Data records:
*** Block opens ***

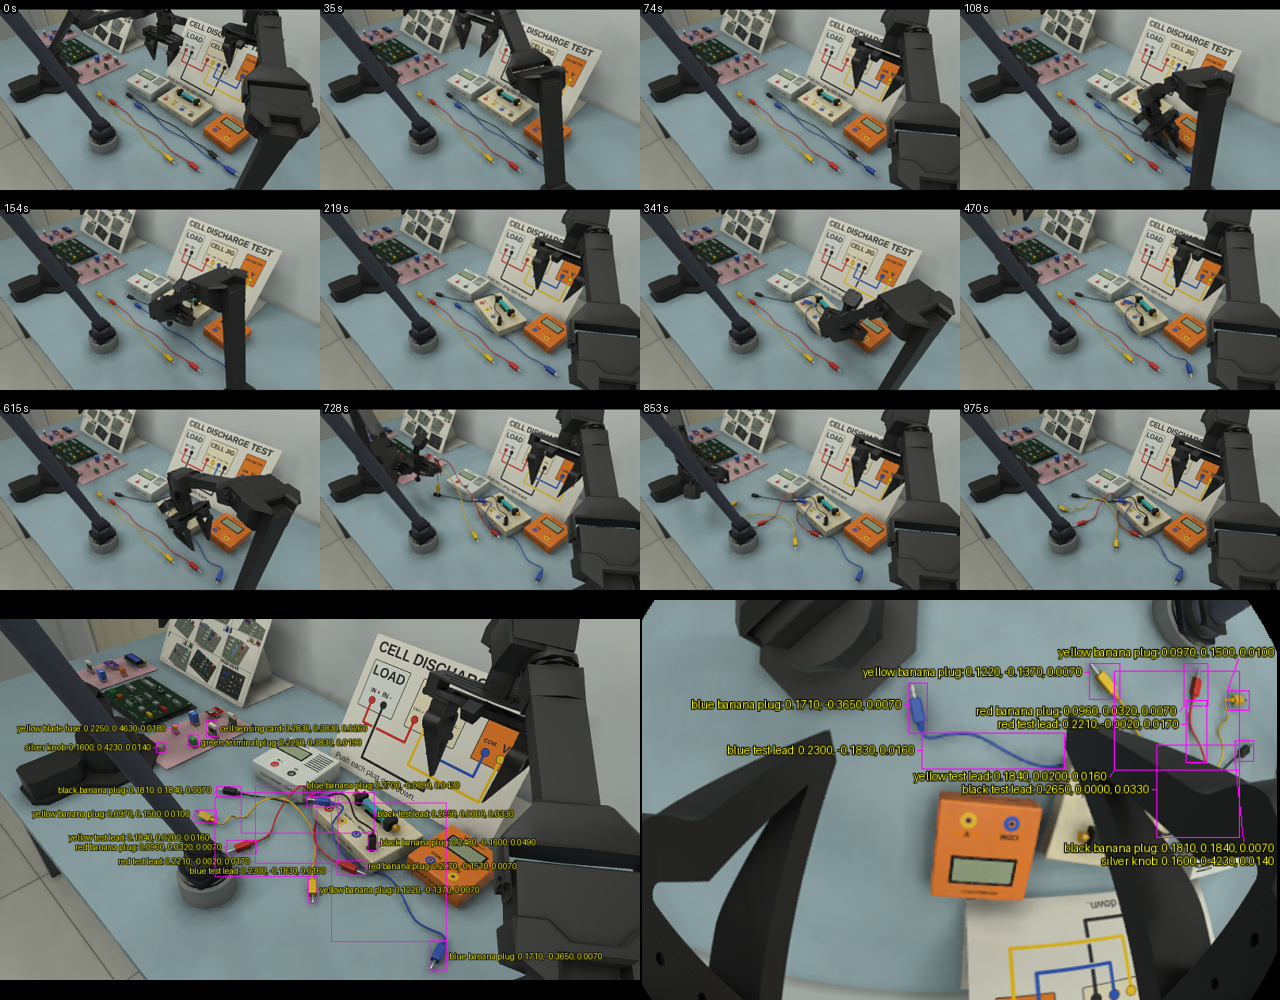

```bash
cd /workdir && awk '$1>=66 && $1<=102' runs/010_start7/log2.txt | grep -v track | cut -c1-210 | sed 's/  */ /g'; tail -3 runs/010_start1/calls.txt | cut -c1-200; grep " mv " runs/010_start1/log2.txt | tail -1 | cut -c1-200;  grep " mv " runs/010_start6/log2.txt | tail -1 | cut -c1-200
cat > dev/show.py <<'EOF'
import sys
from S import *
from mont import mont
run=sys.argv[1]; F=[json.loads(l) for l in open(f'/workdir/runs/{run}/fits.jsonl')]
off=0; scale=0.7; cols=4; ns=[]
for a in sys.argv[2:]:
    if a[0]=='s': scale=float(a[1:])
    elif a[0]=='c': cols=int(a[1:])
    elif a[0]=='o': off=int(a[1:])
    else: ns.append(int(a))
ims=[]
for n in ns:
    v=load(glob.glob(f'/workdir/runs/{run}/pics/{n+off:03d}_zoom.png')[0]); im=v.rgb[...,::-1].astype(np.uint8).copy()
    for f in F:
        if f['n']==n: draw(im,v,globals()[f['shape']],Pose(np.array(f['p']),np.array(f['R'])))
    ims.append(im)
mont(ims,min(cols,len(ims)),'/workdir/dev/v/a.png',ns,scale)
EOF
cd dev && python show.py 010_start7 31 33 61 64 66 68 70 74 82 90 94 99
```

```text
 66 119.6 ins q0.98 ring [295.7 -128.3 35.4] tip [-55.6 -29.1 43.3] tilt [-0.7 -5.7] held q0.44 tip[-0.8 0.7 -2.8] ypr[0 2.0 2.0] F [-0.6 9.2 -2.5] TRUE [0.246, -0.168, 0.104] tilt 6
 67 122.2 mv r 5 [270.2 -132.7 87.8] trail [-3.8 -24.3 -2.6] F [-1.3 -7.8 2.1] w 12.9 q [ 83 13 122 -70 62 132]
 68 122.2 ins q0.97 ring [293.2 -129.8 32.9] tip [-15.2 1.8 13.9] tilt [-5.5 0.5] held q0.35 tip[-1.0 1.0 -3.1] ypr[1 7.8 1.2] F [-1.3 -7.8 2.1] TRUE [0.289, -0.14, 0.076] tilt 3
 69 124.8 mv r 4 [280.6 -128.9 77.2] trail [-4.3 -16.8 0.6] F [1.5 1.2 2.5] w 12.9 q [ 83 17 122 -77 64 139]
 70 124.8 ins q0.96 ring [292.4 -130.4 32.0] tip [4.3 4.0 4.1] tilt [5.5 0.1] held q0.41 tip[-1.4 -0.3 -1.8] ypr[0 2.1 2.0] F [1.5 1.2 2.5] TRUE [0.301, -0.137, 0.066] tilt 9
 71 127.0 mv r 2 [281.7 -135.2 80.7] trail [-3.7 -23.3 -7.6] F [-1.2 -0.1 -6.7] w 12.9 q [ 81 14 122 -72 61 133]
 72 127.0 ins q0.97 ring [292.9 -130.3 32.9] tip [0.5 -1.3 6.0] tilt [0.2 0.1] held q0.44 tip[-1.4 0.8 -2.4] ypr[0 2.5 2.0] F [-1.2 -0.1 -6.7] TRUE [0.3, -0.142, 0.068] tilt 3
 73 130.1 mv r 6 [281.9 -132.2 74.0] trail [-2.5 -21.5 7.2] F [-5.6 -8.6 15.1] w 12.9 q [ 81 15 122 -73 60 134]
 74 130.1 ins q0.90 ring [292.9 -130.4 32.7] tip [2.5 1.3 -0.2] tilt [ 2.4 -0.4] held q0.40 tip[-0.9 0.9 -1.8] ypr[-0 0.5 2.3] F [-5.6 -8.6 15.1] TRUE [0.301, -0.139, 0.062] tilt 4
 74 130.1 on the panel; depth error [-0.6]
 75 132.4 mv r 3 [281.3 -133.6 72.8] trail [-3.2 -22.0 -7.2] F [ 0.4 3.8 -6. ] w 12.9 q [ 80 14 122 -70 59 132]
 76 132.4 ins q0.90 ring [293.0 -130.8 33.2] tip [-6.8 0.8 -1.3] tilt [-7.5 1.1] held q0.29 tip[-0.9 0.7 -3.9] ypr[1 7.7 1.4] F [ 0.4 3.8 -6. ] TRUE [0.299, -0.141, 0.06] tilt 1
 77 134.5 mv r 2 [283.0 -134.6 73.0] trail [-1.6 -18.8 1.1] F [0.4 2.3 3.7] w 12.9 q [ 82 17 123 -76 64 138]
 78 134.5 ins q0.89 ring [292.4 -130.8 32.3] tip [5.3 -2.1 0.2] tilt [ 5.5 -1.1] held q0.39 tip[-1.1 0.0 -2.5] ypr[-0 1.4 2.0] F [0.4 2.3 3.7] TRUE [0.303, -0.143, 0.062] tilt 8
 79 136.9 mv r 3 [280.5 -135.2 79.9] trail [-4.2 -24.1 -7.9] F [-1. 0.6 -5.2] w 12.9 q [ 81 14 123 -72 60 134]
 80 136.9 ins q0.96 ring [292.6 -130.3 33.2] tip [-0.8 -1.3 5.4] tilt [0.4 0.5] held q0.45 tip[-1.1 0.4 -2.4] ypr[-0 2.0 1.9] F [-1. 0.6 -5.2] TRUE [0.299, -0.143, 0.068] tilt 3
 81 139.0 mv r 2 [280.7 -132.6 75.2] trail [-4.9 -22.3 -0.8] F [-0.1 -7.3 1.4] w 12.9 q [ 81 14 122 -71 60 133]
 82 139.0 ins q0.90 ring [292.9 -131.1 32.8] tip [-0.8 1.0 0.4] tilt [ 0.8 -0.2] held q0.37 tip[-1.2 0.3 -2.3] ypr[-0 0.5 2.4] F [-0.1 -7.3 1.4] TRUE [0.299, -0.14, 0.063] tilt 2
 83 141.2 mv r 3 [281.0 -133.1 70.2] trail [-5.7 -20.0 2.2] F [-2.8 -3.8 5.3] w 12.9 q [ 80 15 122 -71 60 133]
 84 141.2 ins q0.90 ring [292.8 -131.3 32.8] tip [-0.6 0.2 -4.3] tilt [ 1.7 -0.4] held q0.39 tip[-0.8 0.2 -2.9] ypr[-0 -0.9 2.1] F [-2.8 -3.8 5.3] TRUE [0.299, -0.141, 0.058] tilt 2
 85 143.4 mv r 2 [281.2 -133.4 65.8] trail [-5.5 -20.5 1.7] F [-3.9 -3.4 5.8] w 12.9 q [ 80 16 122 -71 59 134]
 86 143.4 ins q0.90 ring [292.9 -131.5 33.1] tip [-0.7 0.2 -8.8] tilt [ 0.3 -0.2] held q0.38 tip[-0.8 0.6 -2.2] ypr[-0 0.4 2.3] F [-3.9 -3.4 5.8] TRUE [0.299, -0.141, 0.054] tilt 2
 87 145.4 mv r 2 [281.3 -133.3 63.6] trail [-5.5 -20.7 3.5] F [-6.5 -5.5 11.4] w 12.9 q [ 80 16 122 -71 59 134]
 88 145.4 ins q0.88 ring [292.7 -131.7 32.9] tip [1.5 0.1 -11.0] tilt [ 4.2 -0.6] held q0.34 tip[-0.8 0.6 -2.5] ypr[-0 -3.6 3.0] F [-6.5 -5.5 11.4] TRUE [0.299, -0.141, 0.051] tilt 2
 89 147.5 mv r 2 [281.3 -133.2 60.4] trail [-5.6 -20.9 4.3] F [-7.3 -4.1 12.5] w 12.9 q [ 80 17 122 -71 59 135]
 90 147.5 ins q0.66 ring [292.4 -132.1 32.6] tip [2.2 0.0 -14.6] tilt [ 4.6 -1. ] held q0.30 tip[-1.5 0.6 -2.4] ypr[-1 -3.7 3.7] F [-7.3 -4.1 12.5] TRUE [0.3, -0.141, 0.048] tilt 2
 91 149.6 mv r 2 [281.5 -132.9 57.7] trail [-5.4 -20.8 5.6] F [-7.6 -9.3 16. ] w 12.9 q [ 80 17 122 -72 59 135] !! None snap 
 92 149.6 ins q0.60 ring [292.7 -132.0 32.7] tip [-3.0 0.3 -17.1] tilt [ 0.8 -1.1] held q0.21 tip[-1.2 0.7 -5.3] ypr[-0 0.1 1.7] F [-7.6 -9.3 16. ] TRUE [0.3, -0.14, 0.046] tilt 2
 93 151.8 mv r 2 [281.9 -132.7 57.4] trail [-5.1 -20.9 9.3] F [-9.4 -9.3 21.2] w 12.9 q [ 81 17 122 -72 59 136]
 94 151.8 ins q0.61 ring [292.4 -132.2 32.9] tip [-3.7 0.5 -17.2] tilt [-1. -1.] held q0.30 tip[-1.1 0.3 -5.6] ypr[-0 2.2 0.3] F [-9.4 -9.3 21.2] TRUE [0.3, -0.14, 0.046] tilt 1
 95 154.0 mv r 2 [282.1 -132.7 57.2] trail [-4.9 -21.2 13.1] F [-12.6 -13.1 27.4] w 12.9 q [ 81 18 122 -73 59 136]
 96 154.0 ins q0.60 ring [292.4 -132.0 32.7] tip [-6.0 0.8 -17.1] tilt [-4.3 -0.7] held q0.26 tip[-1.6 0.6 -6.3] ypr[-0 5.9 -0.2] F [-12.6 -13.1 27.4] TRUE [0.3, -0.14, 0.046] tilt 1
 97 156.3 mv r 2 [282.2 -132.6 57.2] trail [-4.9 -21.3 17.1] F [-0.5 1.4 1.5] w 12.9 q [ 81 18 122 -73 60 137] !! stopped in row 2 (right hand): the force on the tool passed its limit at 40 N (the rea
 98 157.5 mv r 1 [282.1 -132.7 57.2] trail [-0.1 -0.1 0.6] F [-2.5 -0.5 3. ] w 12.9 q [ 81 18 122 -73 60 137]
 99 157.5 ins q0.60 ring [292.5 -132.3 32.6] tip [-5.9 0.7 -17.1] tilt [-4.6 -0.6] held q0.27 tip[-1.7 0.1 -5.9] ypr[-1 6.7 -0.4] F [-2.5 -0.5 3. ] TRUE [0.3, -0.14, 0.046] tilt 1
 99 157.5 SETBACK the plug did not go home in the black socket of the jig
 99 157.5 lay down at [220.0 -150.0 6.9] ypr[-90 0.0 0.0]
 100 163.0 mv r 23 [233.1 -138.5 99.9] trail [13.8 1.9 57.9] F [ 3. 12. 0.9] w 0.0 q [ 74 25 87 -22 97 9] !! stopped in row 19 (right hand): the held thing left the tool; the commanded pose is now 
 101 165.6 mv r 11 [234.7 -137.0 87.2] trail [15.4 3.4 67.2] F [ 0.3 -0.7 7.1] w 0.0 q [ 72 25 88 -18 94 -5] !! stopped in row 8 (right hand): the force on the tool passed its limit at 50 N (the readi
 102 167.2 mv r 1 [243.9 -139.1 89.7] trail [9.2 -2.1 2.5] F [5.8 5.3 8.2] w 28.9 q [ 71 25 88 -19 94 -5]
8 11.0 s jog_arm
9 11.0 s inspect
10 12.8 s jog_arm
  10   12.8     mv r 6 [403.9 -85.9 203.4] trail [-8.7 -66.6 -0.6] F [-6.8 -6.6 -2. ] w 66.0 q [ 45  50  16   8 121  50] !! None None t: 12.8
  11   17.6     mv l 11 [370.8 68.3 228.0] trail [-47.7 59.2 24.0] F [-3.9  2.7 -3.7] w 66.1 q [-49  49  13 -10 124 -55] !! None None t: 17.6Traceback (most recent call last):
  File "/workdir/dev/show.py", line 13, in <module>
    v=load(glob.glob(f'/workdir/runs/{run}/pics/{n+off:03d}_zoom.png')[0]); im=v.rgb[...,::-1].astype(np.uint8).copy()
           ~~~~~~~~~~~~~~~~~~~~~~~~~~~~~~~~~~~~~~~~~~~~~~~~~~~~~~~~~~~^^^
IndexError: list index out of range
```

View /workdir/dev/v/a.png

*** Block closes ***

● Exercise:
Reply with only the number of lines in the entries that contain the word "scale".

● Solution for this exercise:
3